索尔用了三十个小时进行自我催眠,才重现了马拉·卡根生命的最后几分钟。上校毫不费力地驱散了这个人格,就像扫开阴暗房间中的蜘蛛网一样轻松。
索尔向前迈出一步。
上校再次无情地进入索尔的大脑,寻找神经控制中心,轻而易举地激发了必需的快速眼动睡眠状态。

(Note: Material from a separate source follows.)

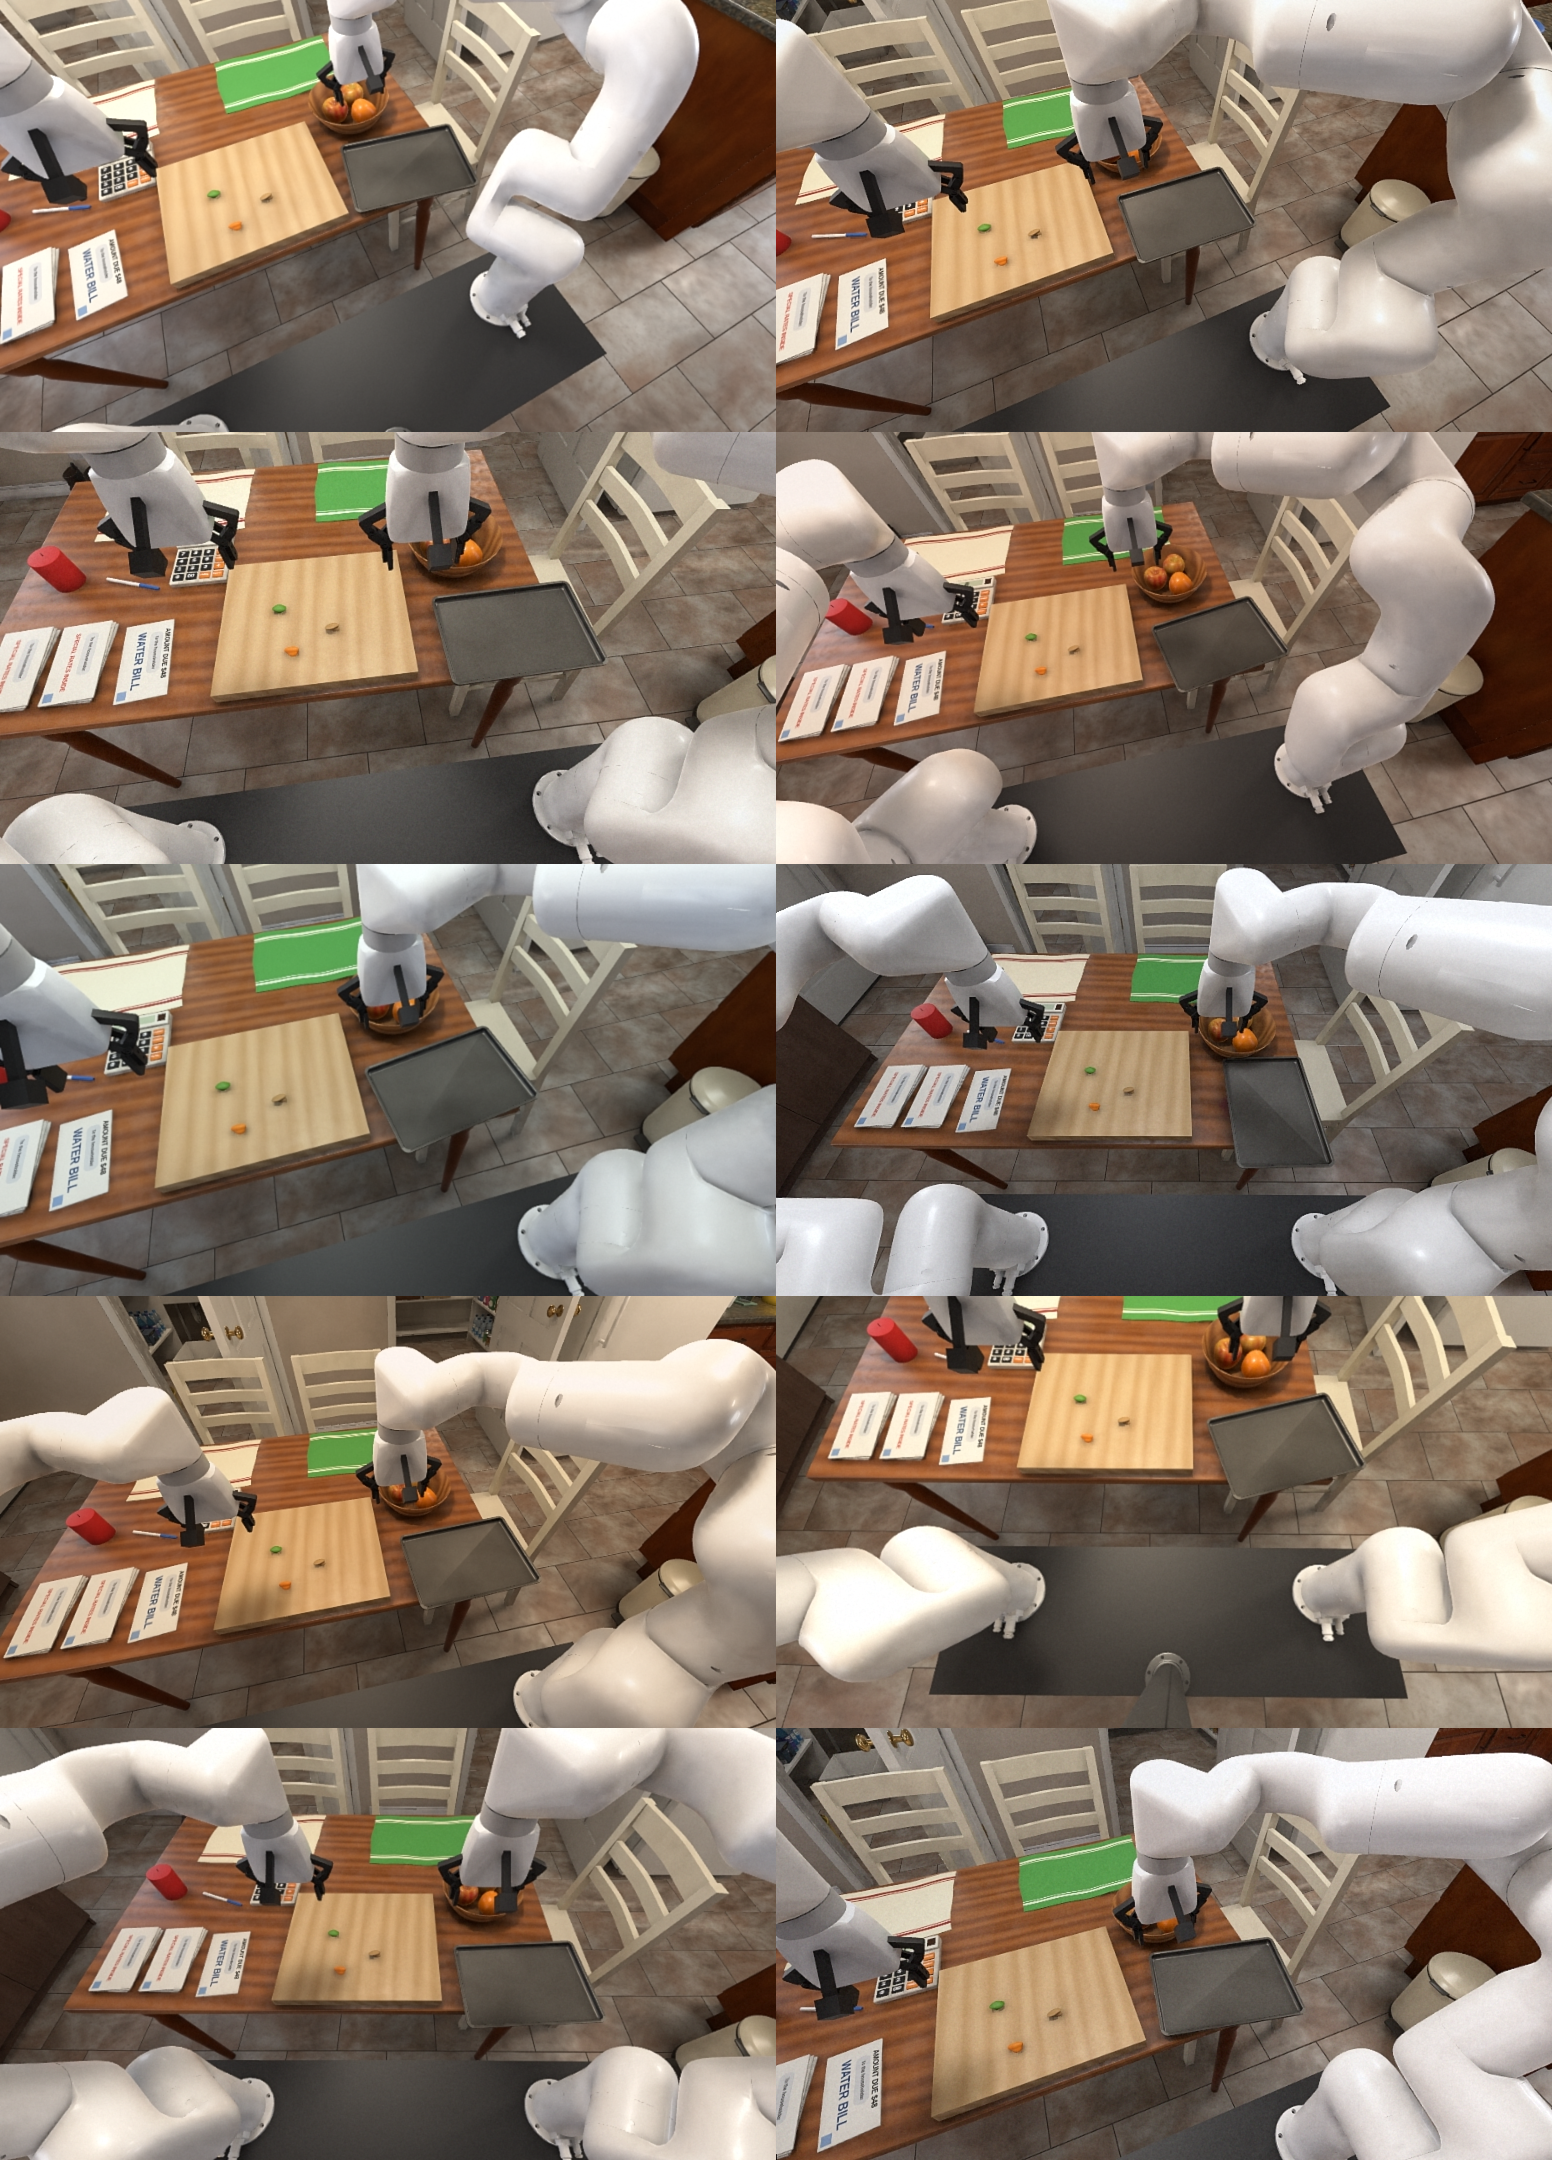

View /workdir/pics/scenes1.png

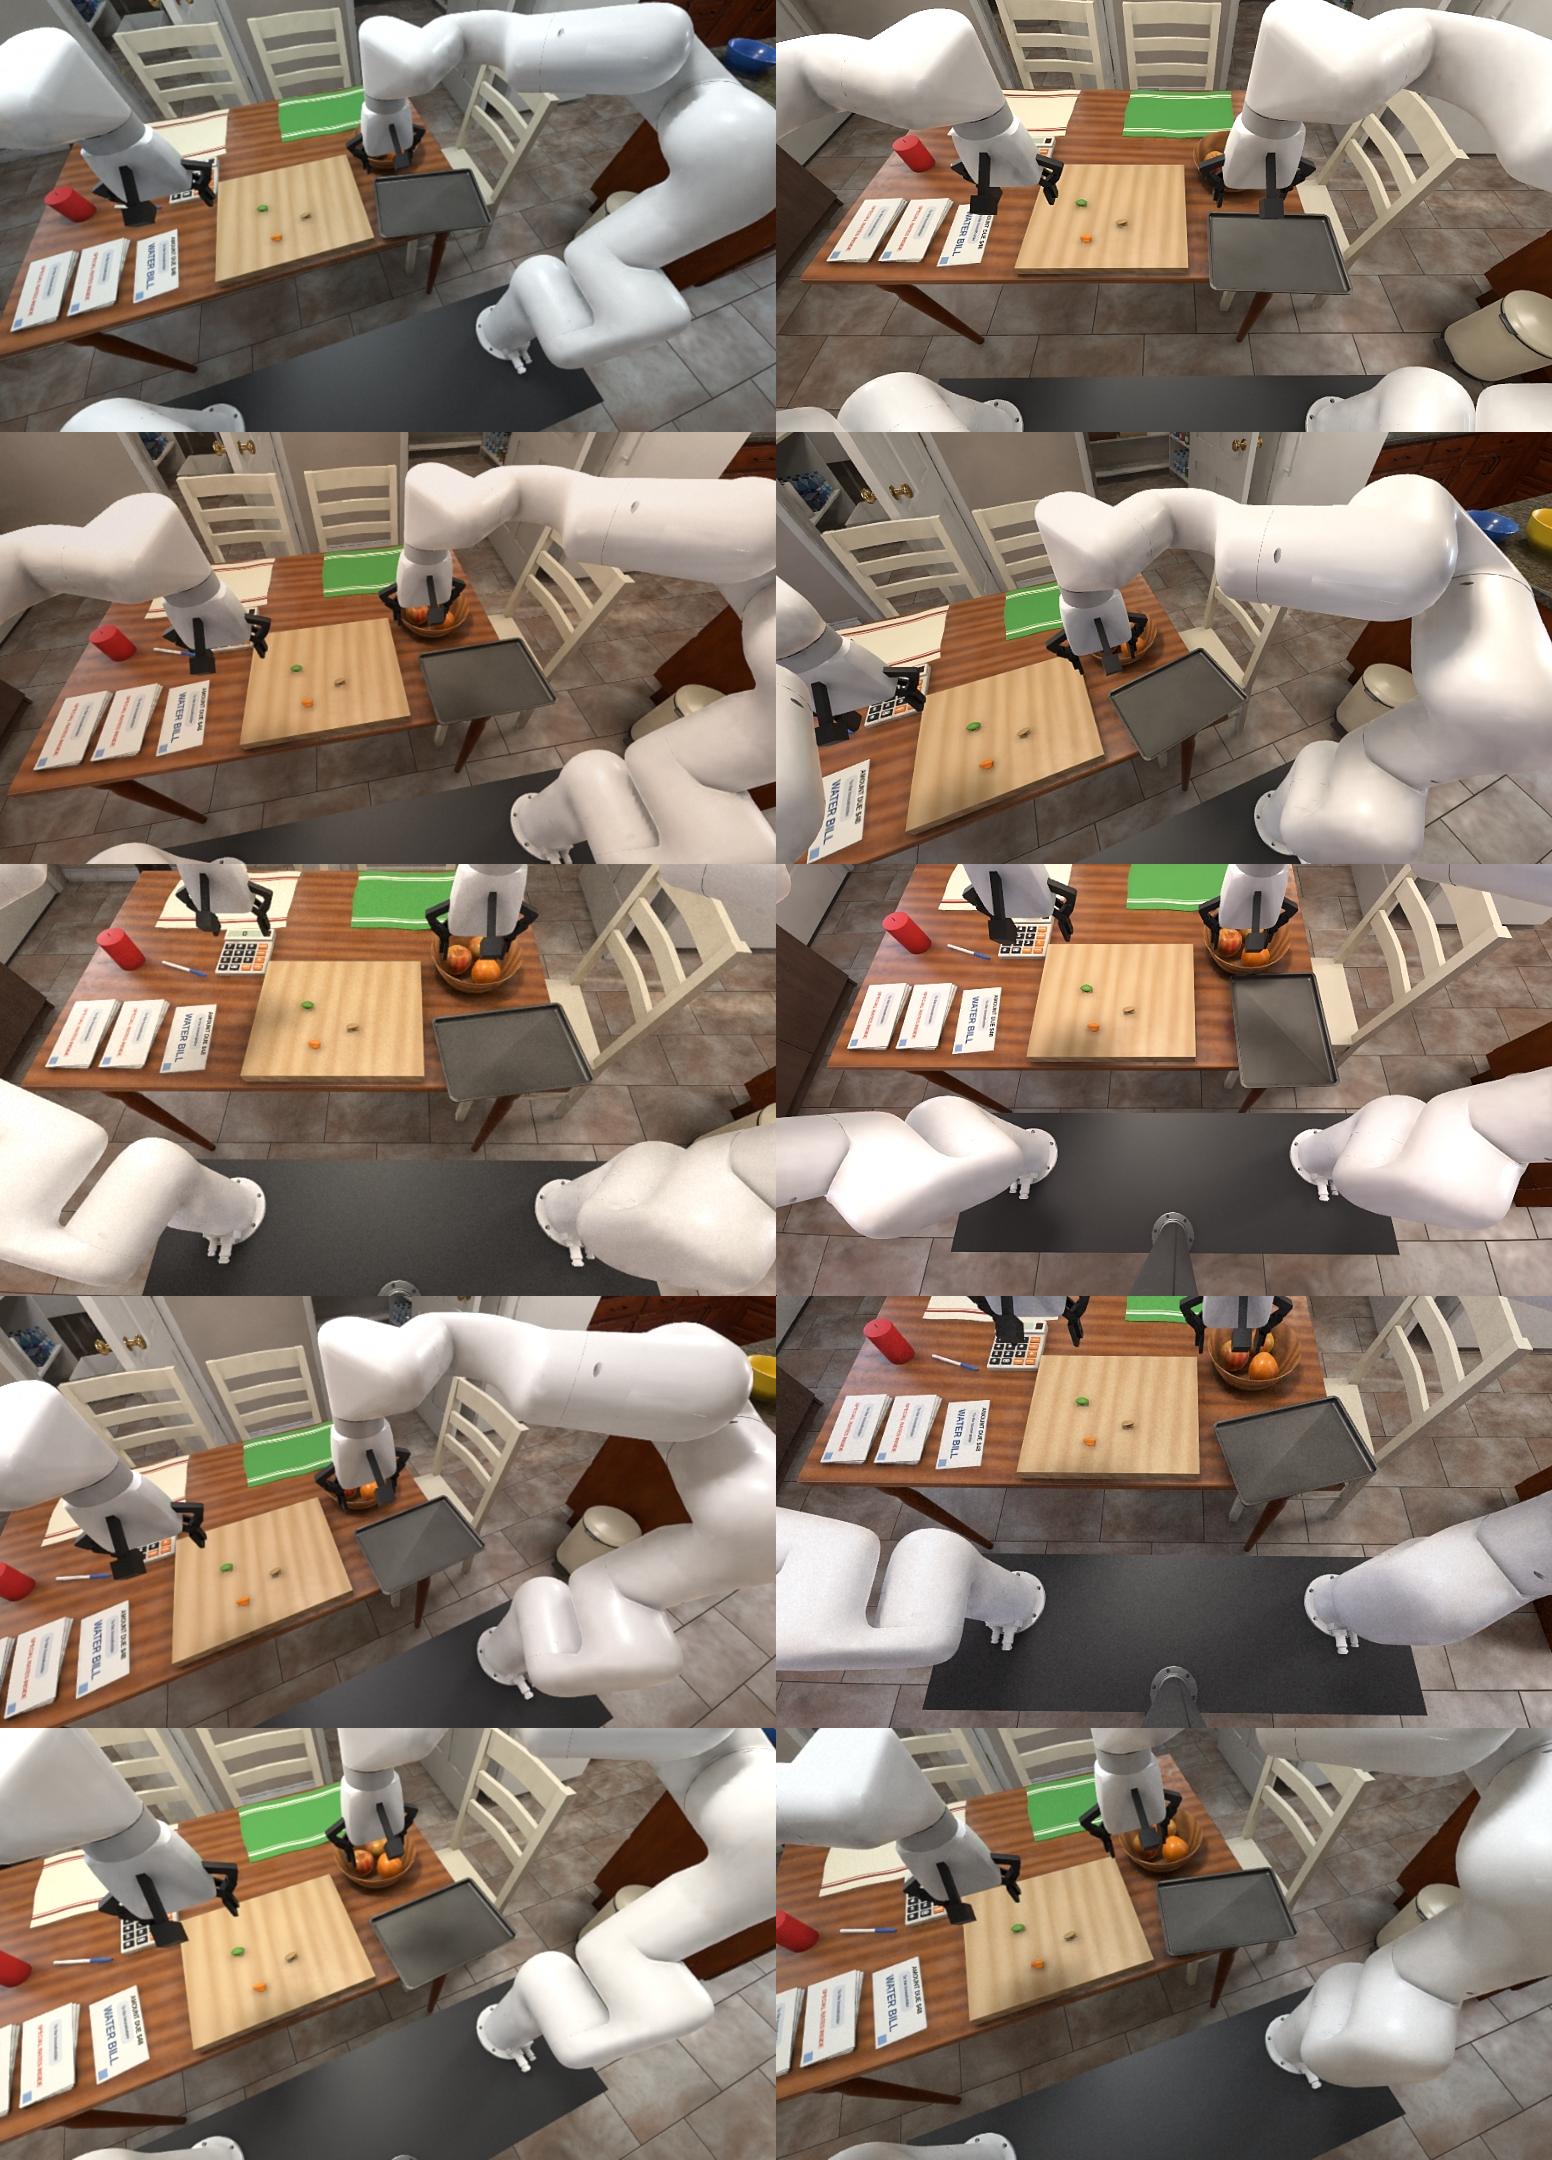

六十二岁的舍拉姆·克拉凯克在华沙的下水道中手脚并用地爬行。下水道中伸手不见五指,“雅利安厕所”冲水时,屎尿不时落在这一队无声的幸存者身上。舍拉姆是十四天前进入下水道的,也就是1943年4月25日。那一天,他们结束了长达六天的与数千名纳粹精兵的对抗。舍拉姆带着自己九岁的孙子莱昂。男孩是舍拉姆的大家族中唯一幸存的亲人。这一队不断减员的犹太人已经在散发着恶臭的狭窄下水道迷宫中爬行了两个星期,德国人朝隔离区里的每一个检修井和厕所里倾泻子弹,喷射火焰,抛掷毒气罐。舍拉姆带了六片面包。在黑暗和排泄物中穿行时,他同莱昂就靠这点儿食物果腹。十四天来,他们时而躲避,时而爬行,奋力朝隔离区的高墙外前进。他们只能喝泄洪沟中渗下的污水,但好歹是活了下来。现在,头顶的一个下水道井盖打开了,一张波兰反抗军斗士的模糊的脸朝下张望。“来吧!”他说,“快出来,你们安全了。”舍拉姆拼尽最后一丝力气,爬入夺目的阳光之中,躺在街道的鹅卵石地面上。另外四个人也爬了出来,其中没有莱昂。眼泪从舍拉姆脸上流下。他努力回想上次在黑暗中同男孩说话时什么时候。一个小时前?一天前?舍拉姆无力地推开了他的拯救者的手,重新进入黑暗的管道之中,一边呼唤莱昂的名字,一边朝相反的方向爬去。